On April 22, 2021, the FDA approved dostarlimab-gxly (Jemperli; GlaxoSmithKline), a PD-1 inhibitor, for the treatment of adults with mismatch repair-deficient (dMMR) recurrent or advanced endometrial cancer, as determined by an FDA-approved test, that has progressed on or following a previous platinum-containing regimen. The FDA granted dostarlimab priority review and a breakthrough therapy designation for this indication.

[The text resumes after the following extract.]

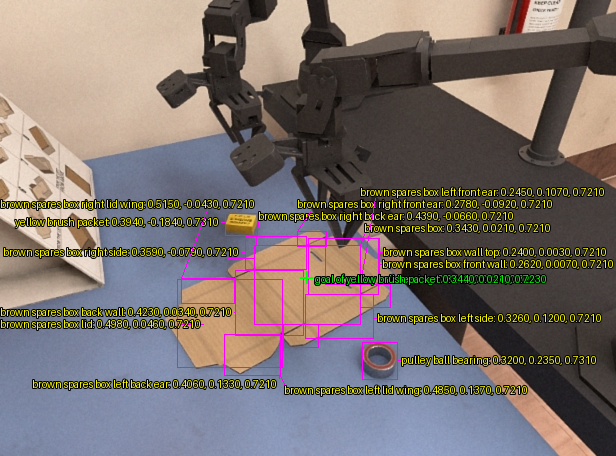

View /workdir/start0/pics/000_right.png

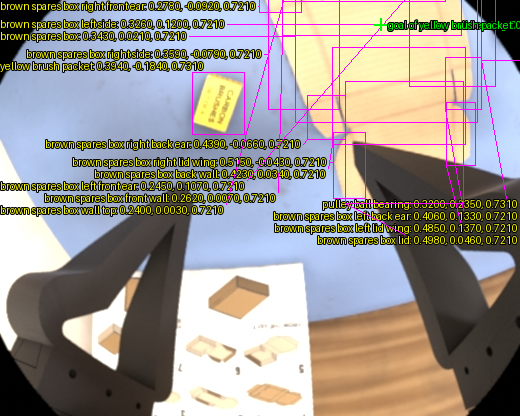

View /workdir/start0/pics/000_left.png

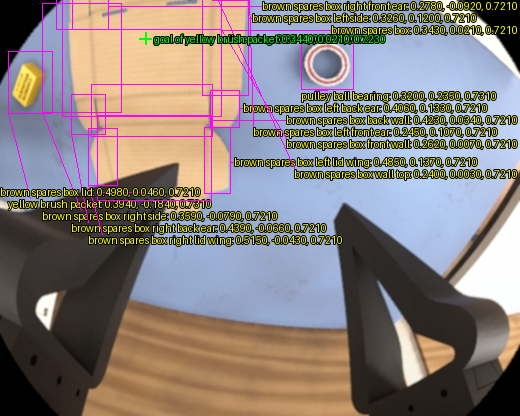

“Today’s approval of Jemperli is evidence of the FDA’s progress in applying precision medicine to expand treatment options for patients with cancer,” said Richard Pazdur, MD, FDA’s Director of Oncology Center of Excellence. “This immunotherapy was specifically studied to target dMMR endometrial cancer and leverages scientific knowledge surrounding the mechanism of immunotherapy response in this unmet medical need population.”
The FDA approval of dostarlimab was based on results from the dMMR endometrial cancer cohort of the ongoing, multicenter, open-label, multicohort, phase 1 GARNET clinical trial (N = 444). Patients in the trial received intravenous dostarlimab 500 mg once every 3 weeks for 4 doses, followed by 1000 mg once every 6 weeks until disease progression or unacceptable toxicity.
Among the 71 patients with dMMR advanced or recurrent endometrial cancer who received dostarlimab in the trial, the ORR was 42.3% (12.7% complete response rate and 29.6% partial response rate). For 93% of responders, responses lasted ≥6 months.
A total of 104 patients were evaluated for safety. The most common (≥20%) adverse reactions were fatigue/asthenia, nausea, diarrhea, anemia, and constipation. The most common (≥2%) grade 3 or 4 adverse reactions were anemia and increased transaminase. Serious adverse reactions occurred in 34% of patients receiving dostarlimab. Serious adverse reactions in >2% of patients included sepsis, acute kidney injury, urinary tract infection, abdominal pain, and pyrexia.